States, Federal Government Could Save $30 Billion by Managing Medicaid Pharmacy More Like Medicare and Commercial Sector Programs
State-by-State Analysis Shows that Medicaid Pays Higher Pharmacy Rates, Uses Fewer Generics than Other Programs
WASHINGTON, Dec. 6, 2010 /PRNewswire-USNewswire/ -- A new study from The Lewin Group finds that Medicaid pharmacy could save more than $30 billion over the next decade by transitioning from the current approach used by state Medicaid fee-for-service (FFS) programs to the more efficient approaches used by Medicare Part D plans, Medicaid managed care organizations (MCOs), and the commercial sector, including typical state employee plans.
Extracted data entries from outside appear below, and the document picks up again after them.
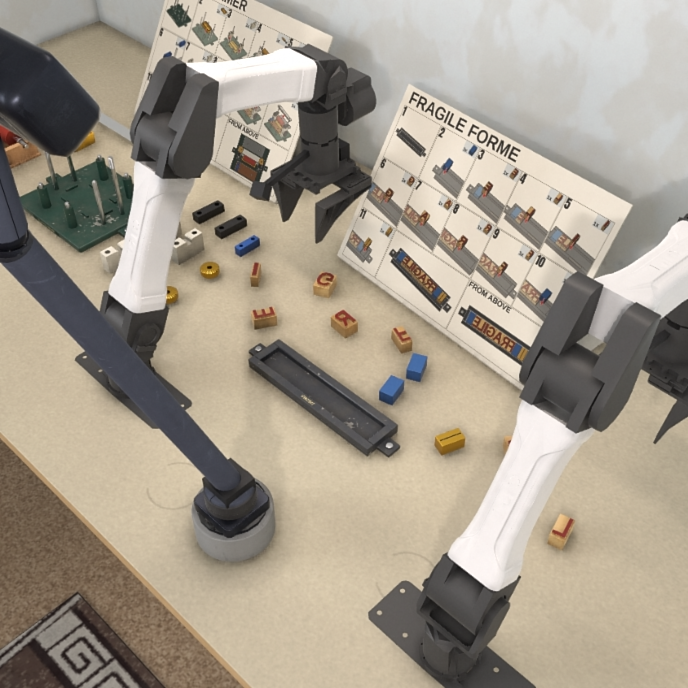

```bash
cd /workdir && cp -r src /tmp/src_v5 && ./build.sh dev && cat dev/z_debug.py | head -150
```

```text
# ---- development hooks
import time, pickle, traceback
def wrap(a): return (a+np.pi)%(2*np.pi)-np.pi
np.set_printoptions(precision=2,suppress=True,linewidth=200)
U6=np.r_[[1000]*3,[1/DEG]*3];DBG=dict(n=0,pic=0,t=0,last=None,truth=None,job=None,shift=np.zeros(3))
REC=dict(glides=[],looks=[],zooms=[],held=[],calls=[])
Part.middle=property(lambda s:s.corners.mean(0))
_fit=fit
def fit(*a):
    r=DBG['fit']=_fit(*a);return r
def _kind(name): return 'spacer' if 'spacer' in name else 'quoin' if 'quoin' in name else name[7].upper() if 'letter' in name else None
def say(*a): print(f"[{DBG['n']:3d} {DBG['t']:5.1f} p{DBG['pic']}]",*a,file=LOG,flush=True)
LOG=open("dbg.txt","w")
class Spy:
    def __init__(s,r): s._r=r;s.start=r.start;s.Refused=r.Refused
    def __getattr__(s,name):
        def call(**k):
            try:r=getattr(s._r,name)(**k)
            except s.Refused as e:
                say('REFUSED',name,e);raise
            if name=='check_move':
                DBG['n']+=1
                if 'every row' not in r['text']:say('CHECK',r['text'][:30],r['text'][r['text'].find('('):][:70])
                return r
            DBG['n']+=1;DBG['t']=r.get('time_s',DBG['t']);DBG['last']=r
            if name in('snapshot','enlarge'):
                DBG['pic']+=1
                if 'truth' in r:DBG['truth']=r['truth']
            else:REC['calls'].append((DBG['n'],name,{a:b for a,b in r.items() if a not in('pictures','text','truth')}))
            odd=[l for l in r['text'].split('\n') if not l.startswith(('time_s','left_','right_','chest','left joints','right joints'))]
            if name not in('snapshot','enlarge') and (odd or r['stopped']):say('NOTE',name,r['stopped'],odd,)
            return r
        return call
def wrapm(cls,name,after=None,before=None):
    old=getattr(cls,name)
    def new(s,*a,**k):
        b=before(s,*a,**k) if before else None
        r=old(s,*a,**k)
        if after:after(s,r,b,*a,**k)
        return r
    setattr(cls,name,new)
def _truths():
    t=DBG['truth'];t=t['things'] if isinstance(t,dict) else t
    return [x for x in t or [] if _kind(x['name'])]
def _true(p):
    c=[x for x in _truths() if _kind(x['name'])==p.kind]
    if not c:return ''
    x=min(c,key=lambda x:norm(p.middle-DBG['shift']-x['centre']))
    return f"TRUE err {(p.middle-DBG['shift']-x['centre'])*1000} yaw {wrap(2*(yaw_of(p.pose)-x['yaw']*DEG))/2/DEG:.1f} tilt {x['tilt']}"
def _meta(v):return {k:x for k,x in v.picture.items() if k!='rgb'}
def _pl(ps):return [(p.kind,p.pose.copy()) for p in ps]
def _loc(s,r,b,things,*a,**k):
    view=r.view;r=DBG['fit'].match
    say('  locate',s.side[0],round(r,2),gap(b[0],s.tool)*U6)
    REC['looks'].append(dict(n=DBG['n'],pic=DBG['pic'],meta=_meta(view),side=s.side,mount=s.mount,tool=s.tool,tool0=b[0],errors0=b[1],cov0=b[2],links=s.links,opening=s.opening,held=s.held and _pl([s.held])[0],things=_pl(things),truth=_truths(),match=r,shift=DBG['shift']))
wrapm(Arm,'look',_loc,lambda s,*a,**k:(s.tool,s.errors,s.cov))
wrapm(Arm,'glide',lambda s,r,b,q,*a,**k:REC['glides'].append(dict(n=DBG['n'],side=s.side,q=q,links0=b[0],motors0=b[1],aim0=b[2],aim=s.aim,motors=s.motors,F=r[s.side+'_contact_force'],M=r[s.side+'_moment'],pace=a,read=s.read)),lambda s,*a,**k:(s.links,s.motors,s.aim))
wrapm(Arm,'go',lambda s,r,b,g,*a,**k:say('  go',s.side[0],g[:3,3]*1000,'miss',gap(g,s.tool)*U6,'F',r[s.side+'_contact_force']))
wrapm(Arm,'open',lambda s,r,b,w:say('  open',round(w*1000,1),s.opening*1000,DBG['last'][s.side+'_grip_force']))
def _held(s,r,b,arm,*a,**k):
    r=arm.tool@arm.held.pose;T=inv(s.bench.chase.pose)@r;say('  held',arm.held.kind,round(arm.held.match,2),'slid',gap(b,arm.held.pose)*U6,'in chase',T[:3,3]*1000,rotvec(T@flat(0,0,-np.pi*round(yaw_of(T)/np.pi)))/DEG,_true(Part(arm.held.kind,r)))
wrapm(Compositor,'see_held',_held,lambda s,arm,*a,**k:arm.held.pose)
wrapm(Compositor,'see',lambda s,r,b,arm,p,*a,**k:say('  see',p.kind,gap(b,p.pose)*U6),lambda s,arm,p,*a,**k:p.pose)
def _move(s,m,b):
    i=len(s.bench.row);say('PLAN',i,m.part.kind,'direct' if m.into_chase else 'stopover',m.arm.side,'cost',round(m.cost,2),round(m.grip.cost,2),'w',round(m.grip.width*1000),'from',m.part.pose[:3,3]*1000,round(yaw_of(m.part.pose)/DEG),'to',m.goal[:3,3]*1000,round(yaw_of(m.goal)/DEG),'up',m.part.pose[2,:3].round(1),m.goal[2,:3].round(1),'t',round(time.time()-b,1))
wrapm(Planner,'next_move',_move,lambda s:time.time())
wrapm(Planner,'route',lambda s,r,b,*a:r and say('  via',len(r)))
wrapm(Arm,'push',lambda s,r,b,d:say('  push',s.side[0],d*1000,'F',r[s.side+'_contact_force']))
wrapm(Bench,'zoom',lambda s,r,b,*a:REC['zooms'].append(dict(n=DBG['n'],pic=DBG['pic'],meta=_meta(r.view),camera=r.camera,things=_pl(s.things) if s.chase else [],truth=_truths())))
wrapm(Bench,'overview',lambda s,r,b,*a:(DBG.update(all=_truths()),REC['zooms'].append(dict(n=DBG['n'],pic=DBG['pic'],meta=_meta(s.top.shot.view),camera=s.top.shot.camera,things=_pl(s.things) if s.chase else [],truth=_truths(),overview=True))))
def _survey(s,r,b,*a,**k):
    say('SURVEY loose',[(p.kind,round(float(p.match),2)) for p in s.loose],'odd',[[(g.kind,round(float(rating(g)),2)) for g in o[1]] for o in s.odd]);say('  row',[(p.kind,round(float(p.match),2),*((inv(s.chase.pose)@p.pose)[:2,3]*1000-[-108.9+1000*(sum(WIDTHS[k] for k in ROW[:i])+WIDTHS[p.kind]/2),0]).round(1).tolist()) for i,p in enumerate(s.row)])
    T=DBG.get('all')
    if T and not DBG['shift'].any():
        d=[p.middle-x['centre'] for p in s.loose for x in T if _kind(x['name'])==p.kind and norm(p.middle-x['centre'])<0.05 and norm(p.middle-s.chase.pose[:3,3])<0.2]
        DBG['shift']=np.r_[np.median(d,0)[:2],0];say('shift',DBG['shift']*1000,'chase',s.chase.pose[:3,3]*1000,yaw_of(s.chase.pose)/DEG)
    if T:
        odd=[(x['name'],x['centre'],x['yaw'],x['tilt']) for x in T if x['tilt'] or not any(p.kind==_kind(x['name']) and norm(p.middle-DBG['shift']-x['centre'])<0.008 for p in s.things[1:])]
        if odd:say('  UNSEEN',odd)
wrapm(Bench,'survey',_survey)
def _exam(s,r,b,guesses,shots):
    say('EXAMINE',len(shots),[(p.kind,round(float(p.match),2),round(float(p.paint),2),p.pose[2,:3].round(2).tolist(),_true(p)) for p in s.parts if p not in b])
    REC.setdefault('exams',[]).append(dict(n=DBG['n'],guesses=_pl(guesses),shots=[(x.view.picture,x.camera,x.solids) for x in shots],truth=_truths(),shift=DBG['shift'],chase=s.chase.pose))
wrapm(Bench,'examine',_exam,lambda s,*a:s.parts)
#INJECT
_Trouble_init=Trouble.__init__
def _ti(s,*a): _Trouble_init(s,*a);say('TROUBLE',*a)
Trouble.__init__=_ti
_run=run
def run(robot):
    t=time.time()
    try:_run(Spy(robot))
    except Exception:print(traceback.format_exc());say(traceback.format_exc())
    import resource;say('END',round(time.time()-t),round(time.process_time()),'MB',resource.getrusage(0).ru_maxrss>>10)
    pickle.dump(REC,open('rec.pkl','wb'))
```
The study notes that Medicaid FFS pharmacy programs use fewer generic drugs and pay pharmacies higher dispensing fees and ingredient costs than other programs. The findings from this groundbreaking report challenge the assumption that Medicaid pharmacy can only reduce costs by cutting benefits, limiting eligibility, demanding deeper manufacturer rebates, or paying drugstores higher dispensing fees in exchange for more pricing transparency.
"Medicaid is one of the few pharmacy benefit programs that still relies heavily upon a fee-for-service approach. By operating more like Medicare and commercial market plans, Medicaid could increase the use of generics and save billions without cutting benefits," said Pharmaceutical Care Management Association (PCMA) President and CEO Mark Merritt.
Currently, three-fourths of Medicaid pharmacy dollars are administered using a fee-for-service approach in which public officials play a role in determining how much to pay drugstores for each prescription filled (dispensing fees) and ingredient costs (the reimbursement for the cost of the actual drugs). The other one-fourth of Medicaid pharmacy is managed more like pharmacy benefits in the commercial sector, where third-parties use proven utilization management tools and negotiate pharmacy payments directly with chain drugstores and the drug wholesalers that represent independent pharmacies.
The Lewin study also finds that although state Medicaid programs pay widely varying Medicaid dispensing fees, these decisions seem largely unrelated to the level of ingredient cost reimbursements a state pays or the level of generic utilization a state achieves. For example, Texas pays the nation's highest dispensing fees ($7.50) and New Hampshire pays the lowest ($1.75), but they both pay about the same for ingredient costs and generate similar rates of generic drug utilization.
Many Medicaid pharmacy discussions begin and end with the issue of the drug manufacturer rebates. However, the statutory and supplemental rebates paid to Medicaid by brand name drug manufacturers are determined separately from pharmacy dispensing fees and ingredient costs. This means that manufacturer rebates have no impact on the savings that more active management of dispensing fees and ingredient costs could achieve. Likewise, these savings also do not assume any additional cost sharing for Medicaid beneficiaries.
Key Findings
Savings Opportunities Exist In Four Key Areas
While Medicaid FFS programs and costs vary greatly state-by-state, The Lewin Group identified four key areas where pharmacy benefit management could generally be improved:
Generic Drug Dispensing: Medicaid FFS is less effective at encouraging the dispensing of generic drugs in place of brands. The generic dispensing rate in Medicaid FFS averages 68%, compared to an average 80% generic dispensing rate in Medicaid MCOs.
·Dispensing Fees: At $4.81 per prescription, the national average dispensing fee that Medicaid FFS programs pay to retail pharmacies per each prescription is more than double the average dispensing fees paid by Medicare Part D payers, Medicaid MCOs, or health plans in the commercial sector.
·Ingredient Costs: The rate at which retail pharmacies are reimbursed for the actual medication ingredients (pills, capsules, etc.) is also higher, on average, in Medicaid FFS programs than in Medicare Part D or the commercial sector.
·Drug Utilization: The number of prescriptions dispensed per person is typically higher in Medicaid FFS programs than in Medicaid MCOs due to less effective controls on polypharmacy, fraud, waste, abuse, and other factors in the FFS setting.
Estimated Federal and State Medicaid Savings
If all state Medicaid programs used a market-based approach such that dispensing fees, ingredient costs, drug utilization, and generic drug dispensing were brought in-line with norms for Medicaid MCOs, Medicare Part D, and commercial payers, Lewin estimates that:
·Combined federal and state savings to the Medicaid program would total $30.3 billion over the next decade.
·Medicaid FFS prescription costs could be reduced by 14.8%.
·Per member per month (PMPM) costs for Medicaid FFS pharmacy benefits could be reduced by $12 in 2011 under optimal management.
PCMA represents the nation's pharmacy benefit managers (PBMs), which improve affordability and quality of care through the use of electronic prescribing (e-prescribing), generic alternatives, mail-service pharmacies, and other innovative tools for 210-plus million Americans.